Em jantar com as legendas do centrão, em junho, Ciro já havia sido cobrado pelo gênio forte. O marqueteiro dele, Manoel Canabarro, e o coordenador da campanha, seu irmão Cid Gomes, já lhe pediram para evitar palavrões. Em resposta, ele tem prometido conter o pavio curto. “Ele tem tentado se policiar”, afirma o irmão.

Até agora, no entanto, o esforço não surtiu efeito. A cúpula do partido, que tinha a expectativa inicial de que ele adotasse um perfil “paz e amor” na disputa deste ano, estratégia que ajudou a eleger Lula em 2002, já descartou essa possibilidade.

A personalidade explosiva é apontada por dirigentes pedetistas como um dos fatores que prejudicaram a candidatura de Ciro em 2002. Na época, perguntado pela imprensa, ele respondeu que um dos papéis na campanha eleitoral de sua então mulher, a atriz Patrícia Pillar, era dormir com ele.

O episódio causa reflexos até hoje na imagem do candidato, cujo desempenho eleitoral entre as mulheres é inferior ao dos homens em todos os cenários das pesquisas eleitorais, o que o tem levado a tentar desconstruir crítica de que seja machista.

Em entrevista à Rádio Jovem Pan, Ciro chamou o vereador Fernando Holiday (DEM/SP) de “capitãozinho do mato”. “Imagina, esse Fernando Holiday aqui.

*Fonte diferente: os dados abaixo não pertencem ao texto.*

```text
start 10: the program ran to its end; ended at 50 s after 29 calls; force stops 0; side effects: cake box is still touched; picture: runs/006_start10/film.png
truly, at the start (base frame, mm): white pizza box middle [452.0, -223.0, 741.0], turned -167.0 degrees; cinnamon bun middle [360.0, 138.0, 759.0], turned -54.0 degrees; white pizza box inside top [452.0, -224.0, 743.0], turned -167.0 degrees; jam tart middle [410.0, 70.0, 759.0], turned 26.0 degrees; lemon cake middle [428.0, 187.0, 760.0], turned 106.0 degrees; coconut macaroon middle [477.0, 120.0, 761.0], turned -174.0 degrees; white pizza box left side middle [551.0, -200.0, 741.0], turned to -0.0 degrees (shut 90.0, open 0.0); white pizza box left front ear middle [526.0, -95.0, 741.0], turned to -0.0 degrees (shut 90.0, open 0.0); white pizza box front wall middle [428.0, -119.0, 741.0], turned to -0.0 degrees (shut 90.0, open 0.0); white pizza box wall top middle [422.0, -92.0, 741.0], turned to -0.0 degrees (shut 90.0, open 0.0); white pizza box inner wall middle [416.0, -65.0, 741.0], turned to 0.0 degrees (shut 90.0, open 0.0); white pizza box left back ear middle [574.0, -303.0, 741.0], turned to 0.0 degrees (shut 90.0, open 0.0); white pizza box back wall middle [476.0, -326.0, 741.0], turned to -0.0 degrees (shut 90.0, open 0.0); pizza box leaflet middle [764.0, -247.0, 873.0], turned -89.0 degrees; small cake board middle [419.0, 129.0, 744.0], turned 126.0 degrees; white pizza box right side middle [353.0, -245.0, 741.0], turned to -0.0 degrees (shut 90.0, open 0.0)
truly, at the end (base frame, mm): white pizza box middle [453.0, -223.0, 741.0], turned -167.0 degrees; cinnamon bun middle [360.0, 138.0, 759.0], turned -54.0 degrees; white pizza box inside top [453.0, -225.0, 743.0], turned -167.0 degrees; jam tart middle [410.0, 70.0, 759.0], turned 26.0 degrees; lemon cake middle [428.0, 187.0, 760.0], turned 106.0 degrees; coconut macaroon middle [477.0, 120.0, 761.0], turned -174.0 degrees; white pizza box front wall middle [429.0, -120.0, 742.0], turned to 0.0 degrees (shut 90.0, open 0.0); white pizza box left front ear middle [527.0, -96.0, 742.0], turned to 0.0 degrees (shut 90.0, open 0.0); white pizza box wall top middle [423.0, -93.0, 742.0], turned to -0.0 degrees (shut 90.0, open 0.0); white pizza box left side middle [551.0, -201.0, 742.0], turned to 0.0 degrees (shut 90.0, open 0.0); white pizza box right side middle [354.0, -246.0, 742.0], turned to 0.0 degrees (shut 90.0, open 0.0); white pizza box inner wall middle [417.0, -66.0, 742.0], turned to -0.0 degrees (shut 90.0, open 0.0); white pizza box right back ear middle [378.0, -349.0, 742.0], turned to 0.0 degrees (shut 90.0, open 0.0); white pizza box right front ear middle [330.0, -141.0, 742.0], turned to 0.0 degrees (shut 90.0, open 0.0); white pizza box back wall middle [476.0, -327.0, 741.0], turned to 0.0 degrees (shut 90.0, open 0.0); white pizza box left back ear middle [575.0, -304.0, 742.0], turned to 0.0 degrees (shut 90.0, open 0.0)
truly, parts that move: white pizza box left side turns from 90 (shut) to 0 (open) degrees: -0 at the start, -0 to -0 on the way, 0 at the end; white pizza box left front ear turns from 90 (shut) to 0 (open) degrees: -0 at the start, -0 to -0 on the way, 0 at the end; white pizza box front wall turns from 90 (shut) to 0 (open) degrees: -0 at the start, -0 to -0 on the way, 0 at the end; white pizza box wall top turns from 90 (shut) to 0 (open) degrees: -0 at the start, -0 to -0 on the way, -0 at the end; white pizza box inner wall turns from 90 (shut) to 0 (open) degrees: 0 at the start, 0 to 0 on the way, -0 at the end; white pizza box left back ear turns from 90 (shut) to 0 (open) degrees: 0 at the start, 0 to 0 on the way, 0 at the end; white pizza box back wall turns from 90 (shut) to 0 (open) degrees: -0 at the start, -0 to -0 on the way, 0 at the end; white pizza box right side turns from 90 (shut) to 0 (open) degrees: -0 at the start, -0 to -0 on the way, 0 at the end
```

O capitãozinho do mato, porque é a pior coisa que tem é um negro que é usado pelo preconceito para estigmatizar, que era o capitão do mato do passado”, declarou

O recuo dos partidos do centrão pode ainda impactar as negociações com partidos de esquerda, como PSB e PCdoB. Com a preocupação de um isolamento do PDT, os dirigentes das duas siglas voltaram a cogitar de maneira mais enfática um apoio ao PT. Sozinho, o PDT tem apenas 33 segundos em cada bloco fixo de 12 minutos e 30 segundos na TV, durante a campanha.

No PSB, o movimento é puxado principalmente pelo governador Paulo Câmara (PE), que quer evitar, com um acordo nacional, o lançamento pelo PT da candidatura de Marília Arraes, que ameaça a sua reeleição.

Para evitar que Ciro fique isolado na disputa eleitoral, o PDT esboçou nesta quinta [19/7] estratégia de contra-ataque. Além de aumentar a ofensiva sobre o PSB, ele buscará separadamente partidos que integram o bloco de centro, na tentativa de reverter o apoio a Alckmin.

A cúpula do partido ainda considera possível viabilizar uma aliança com o Solidariedade que, como tem defendido Ciro, prega a revogação da reforma trabalhista e a discussão de uma alternativa de financiamento às centrais sindicais com o fim do imposto sindical obrigatório.

Em seu discurso, durante a convenção nacional, ele defenderá o combate à corrupção, o maior financiamento à segurança pública e a adoção de políticas de geração de emprego.

O presidenciável aproveitará o evento para lançar uma prévia do seu programa de governo, intitulada “12 passos para mudar o país”. Um dos trechos estabelece que, caso o pedetista seja eleito presidente, a equipe de governo assinará um documento, uma espécie de manual de responsabilidade com o dinheiro público.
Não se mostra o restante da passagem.